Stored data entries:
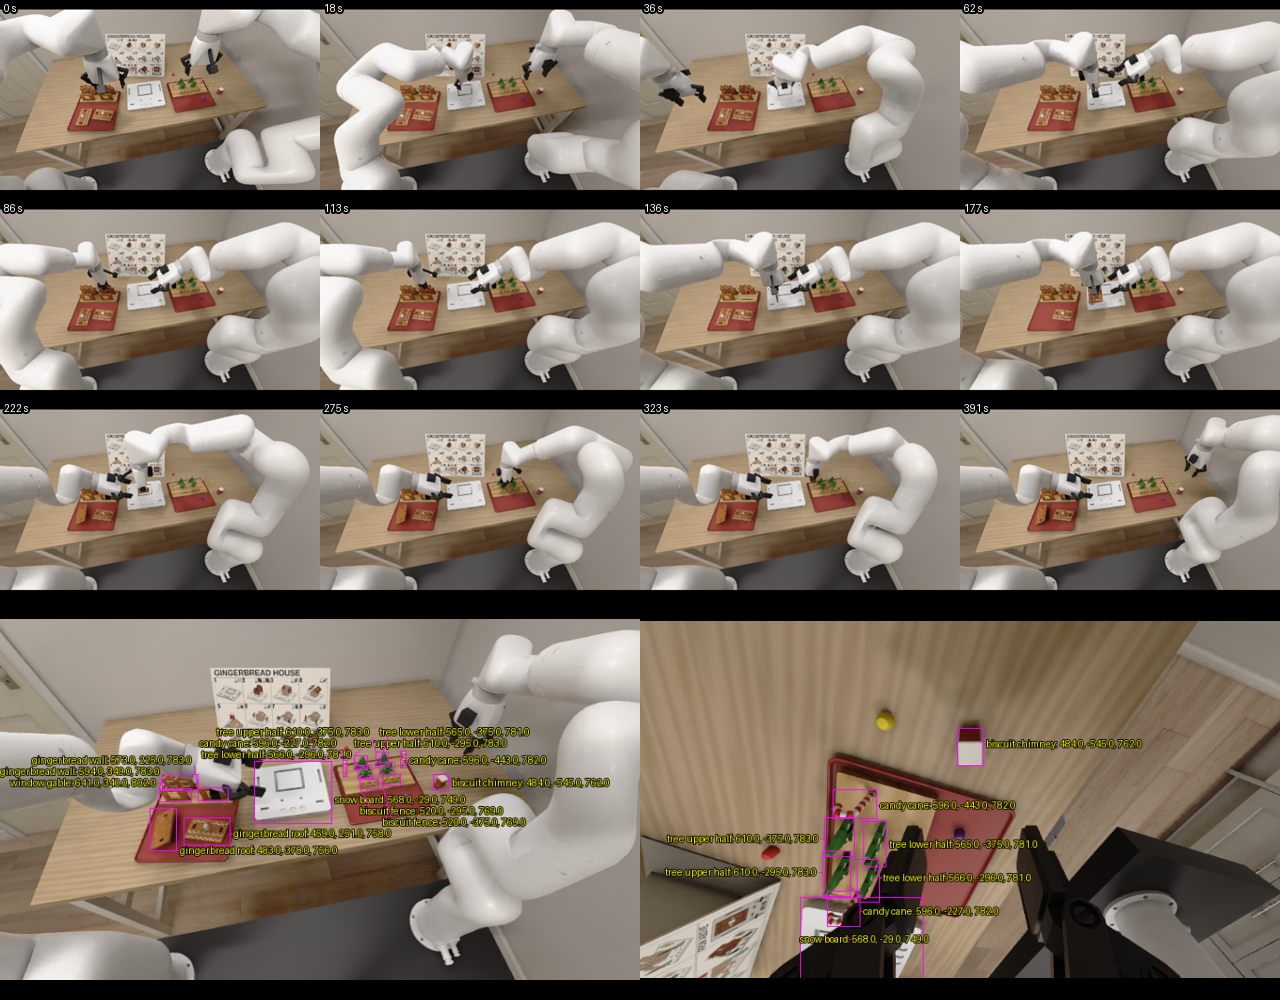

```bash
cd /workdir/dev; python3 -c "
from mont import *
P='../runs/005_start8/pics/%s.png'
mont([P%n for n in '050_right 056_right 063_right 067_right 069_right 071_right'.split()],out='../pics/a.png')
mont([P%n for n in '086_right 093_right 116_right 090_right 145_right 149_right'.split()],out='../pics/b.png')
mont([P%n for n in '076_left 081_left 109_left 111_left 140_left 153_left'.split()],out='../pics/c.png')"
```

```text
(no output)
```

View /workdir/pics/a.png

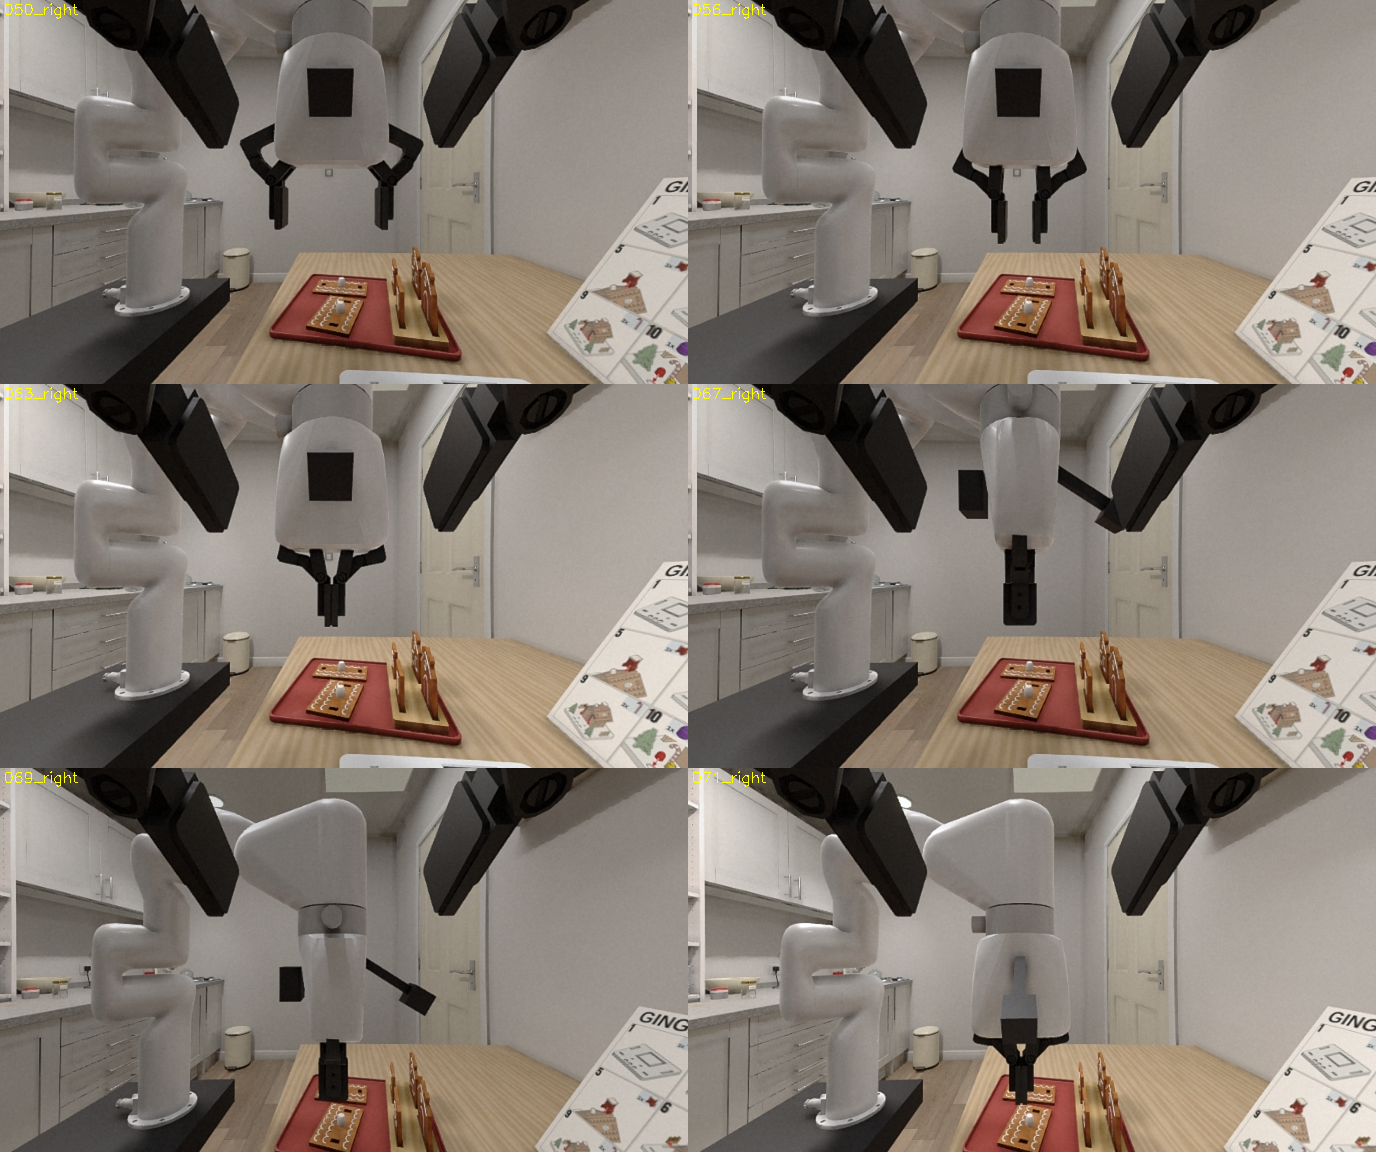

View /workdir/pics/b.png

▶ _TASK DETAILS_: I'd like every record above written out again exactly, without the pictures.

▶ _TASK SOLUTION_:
```bash
cd /workdir/dev; python3 -c "
from mont import *
P='../runs/005_start8/pics/%s.png'
mont([P%n for n in '050_right 056_right 063_right 067_right 069_right 071_right'.split()],out='../pics/a.png')
mont([P%n for n in '086_right 093_right 116_right 090_right 145_right 149_right'.split()],out='../pics/b.png')
mont([P%n for n in '076_left 081_left 109_left 111_left 140_left 153_left'.split()],out='../pics/c.png')"
```

```text
(no output)
```

View /workdir/pics/a.png


View /workdir/pics/b.png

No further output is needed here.